No. No llegué a caerme. Abrí los ojos y me senté en el sillón. Félix estaba ante mí.
– La pipa es suya, ¿no es cierto?
Asentí con la cabeza. El dejo caer lentamente su mano vendada.
Al cabo de unos instantes me puse en pie.
– ¿Se va usted ya, barón? -preguntó Félix-. Bien, la cuestión ha sido aclarada, no quiero robarle más tiempo. No creo que su palabra de honor, la palabra de honor de un oficial, sea algo sobre lo que difieran nuestras opiniones. Y puesto que dudo mucho que nos volvamos a ver más, querría que supiera que nunca he sentido aversión hacia usted. Tampoco hoy. La verdad es que una parte de mí le comprendía y se sentía extrañamente atraída por usted. Simpatía no sería la palabra apropiada. Era más bien… Verá, al fin y al cabo no puedo dejar de ser el hermano de Dina. Usted tiene todo el derecho a preguntar por qué razón, a pesar de mis sentimientos hacia usted, le he puesto en una situación en la que, tal como están las cosas, mucho me temo que no hay más que una salida. Pues bien: uno puede sentirse fascinado por un gato montes, uno puede admirar perfectamente la belleza de sus movimientos, el atrevimiento de sus saltos, y, a pesar de todo ello, disparar cuando llegue el momento sin ningún tipo de dudas, pues sabe que después de todo no deja de ser una alimaña. Solamente me queda decirle que no debe sentirse obligado a dar cumplimiento a la determinación que sin duda habrá tomado ya en el plazo de las próximas veinticuatro horas. Suponiendo que fuera necesario dar un paso así, tenga a buen seguro que antes de que haya transcurrido esta semana no acudiré al tribunal de honor de su regimiento. Esto es lo que me quedaba por decirle.

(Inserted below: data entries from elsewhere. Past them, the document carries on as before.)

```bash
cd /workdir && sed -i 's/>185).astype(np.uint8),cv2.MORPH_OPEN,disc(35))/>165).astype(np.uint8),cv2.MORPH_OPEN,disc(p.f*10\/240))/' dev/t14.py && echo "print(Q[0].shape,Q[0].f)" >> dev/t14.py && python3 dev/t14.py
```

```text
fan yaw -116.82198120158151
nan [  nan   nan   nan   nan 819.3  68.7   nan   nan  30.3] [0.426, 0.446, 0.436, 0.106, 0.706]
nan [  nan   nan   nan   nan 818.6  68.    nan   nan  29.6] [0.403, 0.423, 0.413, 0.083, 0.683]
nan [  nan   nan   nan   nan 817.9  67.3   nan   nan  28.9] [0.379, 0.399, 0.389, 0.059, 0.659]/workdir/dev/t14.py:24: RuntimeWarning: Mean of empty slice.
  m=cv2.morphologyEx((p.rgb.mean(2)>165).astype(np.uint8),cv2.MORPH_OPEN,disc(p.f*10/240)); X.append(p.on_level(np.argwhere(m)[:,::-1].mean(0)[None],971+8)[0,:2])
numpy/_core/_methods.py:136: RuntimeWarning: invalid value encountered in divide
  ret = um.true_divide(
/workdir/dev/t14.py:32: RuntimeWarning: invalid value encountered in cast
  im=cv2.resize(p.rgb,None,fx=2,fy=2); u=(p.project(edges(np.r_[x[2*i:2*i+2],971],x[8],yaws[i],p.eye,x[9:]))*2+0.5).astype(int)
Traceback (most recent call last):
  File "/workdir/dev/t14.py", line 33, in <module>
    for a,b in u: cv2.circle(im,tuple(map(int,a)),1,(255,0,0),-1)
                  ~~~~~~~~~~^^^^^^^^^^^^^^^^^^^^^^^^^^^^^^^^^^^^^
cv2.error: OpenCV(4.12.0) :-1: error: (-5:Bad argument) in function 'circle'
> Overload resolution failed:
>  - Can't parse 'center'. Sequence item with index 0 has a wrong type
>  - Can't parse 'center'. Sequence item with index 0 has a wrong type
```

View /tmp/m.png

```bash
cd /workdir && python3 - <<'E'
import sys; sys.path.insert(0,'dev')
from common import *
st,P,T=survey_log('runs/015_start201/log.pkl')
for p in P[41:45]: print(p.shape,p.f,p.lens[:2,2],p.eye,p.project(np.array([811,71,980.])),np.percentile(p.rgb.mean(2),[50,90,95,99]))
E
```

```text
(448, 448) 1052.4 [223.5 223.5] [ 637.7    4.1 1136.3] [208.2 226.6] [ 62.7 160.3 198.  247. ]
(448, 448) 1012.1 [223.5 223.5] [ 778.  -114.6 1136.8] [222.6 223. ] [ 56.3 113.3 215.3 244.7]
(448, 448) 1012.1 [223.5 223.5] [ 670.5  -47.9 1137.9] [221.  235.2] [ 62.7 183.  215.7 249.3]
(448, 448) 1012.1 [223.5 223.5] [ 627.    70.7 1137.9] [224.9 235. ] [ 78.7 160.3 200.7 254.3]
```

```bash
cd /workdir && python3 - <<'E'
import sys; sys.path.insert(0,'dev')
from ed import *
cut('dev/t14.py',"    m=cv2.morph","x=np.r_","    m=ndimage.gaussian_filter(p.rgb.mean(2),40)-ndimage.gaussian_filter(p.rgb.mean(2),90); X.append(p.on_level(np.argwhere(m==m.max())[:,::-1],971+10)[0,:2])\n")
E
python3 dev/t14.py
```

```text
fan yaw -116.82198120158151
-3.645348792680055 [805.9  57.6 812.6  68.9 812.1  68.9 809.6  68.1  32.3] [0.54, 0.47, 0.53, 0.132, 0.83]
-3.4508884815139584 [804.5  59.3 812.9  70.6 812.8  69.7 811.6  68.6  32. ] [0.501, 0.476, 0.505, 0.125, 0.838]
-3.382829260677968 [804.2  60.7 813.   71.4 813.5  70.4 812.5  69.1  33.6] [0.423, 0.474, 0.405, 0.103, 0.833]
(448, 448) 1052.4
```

Le escuché, pero mi pensamiento estaba perdido en el oscuro cañón del revólver que había sobre la mesa. Sentía cómo me miraba fijamente con sus ojos terribles, acercándose más y más, aumentando cada vez más de tamaño, invadiéndolo todo, hasta que sólo lo veía a él.
– Eres injusto con el barón, Félix -oí que decía de pronto la voz del ingeniero-. El tiene tan poco que ver con esta muerte como tú o como yo.